Nov. 16 (Bloomberg) -- Bayerische Motoren Werke AG won’t increase customer discounts as the race to be 2010’s top-selling U.S. luxury automobile brand goes into the final weeks of the year.
“We’re chasing profit more than we’re chasing volume,” said Peter Miles, executive vice president of operations for BMW’s North American unit. He spoke in an interview today in advance of the Los Angeles Auto Show, which opens to the press tomorrow.
Toyota Motor Corp.’s Lexus, helped by customer discounts, earned the top-selling luxury spot in October, the first time since May, to help widen its lead for the year. The Toyota City, Japan-based company’s luxury brand is under pressure to keep the lead after Toyota’s record recalls this year and new products from competitors BMW and Daimler AG’s Mercedes-Benz division.
The average cost of incentives on Lexus cars rose to $3,746 in October from $1,121 a year earlier, while incentive spending on Lexus trucks rose to $2,810 from $696, according to Autodata Corp., a Woodcliff Lake, New Jersey-based researcher.
BMW lowered its incentive spending by 39 percent last month to an average of $2,926, while Mercedes was relatively flat with a decline of 3 percent to $3,879, Autodata said.

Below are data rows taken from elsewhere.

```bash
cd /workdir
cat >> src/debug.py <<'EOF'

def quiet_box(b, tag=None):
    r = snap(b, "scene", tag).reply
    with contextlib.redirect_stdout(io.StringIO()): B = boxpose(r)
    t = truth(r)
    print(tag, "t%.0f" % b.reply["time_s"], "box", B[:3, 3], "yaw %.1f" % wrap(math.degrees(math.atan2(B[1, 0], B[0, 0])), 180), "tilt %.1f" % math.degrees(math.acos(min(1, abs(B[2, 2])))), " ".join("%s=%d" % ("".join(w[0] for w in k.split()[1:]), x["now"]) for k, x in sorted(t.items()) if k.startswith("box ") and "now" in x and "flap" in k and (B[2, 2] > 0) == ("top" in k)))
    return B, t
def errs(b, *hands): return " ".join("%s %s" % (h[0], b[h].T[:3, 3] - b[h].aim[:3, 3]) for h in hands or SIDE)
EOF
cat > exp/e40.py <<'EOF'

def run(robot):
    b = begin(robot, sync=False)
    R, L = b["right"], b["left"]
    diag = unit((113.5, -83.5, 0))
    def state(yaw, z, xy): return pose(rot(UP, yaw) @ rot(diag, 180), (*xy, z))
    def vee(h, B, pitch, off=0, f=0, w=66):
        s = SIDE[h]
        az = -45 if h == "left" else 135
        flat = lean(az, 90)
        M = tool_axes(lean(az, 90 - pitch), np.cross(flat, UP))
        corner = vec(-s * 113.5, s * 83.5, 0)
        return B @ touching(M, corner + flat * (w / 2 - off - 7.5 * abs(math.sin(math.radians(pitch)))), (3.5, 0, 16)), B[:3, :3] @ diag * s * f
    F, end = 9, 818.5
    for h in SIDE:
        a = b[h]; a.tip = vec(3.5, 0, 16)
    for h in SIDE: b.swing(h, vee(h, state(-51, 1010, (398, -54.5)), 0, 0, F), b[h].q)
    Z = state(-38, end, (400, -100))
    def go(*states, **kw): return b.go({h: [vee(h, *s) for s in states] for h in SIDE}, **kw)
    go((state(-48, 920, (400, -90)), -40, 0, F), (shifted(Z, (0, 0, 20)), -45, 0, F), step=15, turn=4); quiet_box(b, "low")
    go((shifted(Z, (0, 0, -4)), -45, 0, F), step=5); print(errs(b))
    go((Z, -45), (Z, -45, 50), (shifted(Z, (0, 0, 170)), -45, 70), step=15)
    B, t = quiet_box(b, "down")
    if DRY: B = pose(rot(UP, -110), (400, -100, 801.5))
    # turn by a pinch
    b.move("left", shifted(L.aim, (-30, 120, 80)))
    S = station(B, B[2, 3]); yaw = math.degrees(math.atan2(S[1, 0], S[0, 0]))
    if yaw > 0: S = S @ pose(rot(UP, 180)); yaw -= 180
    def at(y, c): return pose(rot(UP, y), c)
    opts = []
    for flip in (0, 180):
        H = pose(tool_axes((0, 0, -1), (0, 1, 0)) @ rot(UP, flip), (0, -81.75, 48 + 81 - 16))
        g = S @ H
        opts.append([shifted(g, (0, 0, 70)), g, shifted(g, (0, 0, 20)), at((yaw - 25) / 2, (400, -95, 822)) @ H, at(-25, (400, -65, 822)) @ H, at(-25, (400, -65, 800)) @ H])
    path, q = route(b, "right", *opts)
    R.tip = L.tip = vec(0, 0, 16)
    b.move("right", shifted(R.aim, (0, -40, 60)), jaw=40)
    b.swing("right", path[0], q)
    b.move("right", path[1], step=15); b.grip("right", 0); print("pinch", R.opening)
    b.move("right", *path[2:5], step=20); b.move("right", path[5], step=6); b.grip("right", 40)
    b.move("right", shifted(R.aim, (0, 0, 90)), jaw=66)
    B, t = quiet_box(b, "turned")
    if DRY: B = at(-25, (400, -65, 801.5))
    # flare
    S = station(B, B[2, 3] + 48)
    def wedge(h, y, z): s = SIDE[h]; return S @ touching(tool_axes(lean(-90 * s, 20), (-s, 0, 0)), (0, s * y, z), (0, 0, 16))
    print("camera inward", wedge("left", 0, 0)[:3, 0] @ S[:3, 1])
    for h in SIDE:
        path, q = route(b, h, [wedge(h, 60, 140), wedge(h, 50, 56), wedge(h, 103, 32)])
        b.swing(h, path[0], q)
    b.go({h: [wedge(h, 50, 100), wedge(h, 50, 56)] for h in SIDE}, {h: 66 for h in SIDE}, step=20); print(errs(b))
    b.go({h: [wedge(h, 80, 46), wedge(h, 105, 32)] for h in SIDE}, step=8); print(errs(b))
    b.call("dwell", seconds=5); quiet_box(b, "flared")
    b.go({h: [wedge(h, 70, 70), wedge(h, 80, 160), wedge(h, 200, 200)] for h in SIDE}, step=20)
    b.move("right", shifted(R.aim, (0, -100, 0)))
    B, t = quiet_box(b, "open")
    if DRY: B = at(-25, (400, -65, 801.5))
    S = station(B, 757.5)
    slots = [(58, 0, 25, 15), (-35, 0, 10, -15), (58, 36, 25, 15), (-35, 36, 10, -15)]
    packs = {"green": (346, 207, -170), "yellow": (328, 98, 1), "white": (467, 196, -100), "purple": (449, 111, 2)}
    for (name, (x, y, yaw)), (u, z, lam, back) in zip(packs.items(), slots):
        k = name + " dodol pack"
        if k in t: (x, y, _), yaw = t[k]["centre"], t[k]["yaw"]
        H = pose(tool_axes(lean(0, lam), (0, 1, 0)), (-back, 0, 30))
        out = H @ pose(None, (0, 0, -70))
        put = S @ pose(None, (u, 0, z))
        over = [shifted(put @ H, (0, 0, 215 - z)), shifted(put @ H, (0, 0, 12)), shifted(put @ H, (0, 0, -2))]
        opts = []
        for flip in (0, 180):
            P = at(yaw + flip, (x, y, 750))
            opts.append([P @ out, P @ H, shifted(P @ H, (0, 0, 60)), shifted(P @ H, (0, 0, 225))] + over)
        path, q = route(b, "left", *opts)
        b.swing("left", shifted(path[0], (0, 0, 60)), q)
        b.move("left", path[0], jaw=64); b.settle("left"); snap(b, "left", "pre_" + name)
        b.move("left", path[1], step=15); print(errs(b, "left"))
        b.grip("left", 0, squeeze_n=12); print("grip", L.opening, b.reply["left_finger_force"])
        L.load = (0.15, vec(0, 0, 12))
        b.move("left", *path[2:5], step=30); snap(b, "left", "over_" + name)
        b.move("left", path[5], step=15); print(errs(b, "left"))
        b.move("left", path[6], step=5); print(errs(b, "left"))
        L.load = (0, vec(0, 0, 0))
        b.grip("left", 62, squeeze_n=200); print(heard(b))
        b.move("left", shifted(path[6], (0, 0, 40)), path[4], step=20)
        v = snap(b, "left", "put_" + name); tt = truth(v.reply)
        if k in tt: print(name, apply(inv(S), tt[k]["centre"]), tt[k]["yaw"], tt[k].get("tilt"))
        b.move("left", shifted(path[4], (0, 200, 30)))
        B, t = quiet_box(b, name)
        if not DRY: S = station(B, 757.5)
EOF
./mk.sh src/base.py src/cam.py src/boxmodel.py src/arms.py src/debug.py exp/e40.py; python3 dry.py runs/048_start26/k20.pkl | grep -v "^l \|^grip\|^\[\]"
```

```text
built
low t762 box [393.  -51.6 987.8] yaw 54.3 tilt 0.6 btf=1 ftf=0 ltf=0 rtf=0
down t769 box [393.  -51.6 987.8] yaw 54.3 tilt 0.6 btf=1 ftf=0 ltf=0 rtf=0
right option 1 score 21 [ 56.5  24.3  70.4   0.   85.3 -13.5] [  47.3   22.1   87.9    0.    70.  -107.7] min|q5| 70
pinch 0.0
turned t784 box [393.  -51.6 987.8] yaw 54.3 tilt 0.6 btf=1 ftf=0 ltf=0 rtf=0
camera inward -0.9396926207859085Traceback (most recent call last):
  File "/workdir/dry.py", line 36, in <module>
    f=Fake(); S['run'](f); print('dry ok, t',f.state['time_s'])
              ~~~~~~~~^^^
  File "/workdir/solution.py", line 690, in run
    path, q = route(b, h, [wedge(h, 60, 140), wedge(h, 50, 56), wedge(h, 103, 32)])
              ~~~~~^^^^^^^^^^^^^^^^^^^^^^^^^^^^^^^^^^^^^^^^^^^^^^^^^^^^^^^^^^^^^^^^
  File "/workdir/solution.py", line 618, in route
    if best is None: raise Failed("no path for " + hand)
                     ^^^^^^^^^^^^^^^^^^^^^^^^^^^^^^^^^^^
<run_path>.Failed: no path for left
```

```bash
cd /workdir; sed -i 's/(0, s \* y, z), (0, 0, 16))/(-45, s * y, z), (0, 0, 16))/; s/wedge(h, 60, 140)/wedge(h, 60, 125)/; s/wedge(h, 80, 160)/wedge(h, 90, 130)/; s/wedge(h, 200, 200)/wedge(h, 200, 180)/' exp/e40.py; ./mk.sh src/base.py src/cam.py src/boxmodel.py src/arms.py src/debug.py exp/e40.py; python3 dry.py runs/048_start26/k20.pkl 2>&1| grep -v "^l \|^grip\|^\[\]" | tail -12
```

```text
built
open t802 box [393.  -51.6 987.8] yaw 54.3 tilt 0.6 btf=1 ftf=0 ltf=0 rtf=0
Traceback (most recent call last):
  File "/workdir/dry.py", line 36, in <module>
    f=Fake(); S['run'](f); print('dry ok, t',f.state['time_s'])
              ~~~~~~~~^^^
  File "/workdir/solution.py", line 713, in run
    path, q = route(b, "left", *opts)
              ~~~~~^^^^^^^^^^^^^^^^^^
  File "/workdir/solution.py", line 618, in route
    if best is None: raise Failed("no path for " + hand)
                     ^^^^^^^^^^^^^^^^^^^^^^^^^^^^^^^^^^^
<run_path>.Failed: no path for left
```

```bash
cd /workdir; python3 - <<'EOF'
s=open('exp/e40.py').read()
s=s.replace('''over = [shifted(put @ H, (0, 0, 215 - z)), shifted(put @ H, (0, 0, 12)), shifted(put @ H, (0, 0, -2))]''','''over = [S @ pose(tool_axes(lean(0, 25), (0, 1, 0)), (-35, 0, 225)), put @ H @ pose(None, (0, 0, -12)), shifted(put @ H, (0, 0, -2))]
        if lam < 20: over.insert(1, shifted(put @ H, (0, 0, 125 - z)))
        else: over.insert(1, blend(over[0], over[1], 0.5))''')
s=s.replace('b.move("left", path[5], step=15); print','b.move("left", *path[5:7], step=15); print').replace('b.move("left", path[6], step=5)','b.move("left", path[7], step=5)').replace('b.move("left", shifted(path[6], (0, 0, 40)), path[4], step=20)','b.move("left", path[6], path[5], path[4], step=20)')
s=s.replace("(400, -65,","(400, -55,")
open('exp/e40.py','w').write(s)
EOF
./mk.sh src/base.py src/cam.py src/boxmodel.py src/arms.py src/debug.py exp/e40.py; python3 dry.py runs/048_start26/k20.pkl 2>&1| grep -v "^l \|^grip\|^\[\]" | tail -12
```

BMW’s incentive spending declined 27 percent for the year through October and Mercedes dropped 30 percent.
BMW traditionally spends most of its incentive money on subsidizing leases, said Jesse Toprak, vice president of industry trends at TrueCar.com, a researcher that follows automobile sales and marketing.
“This year, because of the recovery in the leasing markets, BMW actually was able to control their incentives while still being able to offer attractive lease programs,” he said.
While the same improved leasing conditions apply to Lexus and Mercedes, those automakers are spending on incentives as they go for the No. 1 selling spot, he said.
U.S. sales for this year through October totaled 183,529 for Lexus, 178,080 for Mercedes and 176,736 for BMW, the global leader in luxury-vehicle deliveries.
The totals don’t include non-luxury models such as BMW’s Mini cars or Stuttgart, Germany-based Daimler’s Smart cars and Sprinter vans.
BMW’s November and December incentive spending should be in line with October, Miles said, without providing details.
The company’s U.S. sales will increase 16 percent next year on growth from new products such as the redesigned X3 sport-utility vehicle, the 5-Series and the new 6-Series, Miles said.
“We’re fueling our growth now with new products,” he said.
The race for the No. 1 spot should continue to be close next year, analysts said.
“I think we will see a photo finish” of the 2011 selling year, Toprak said.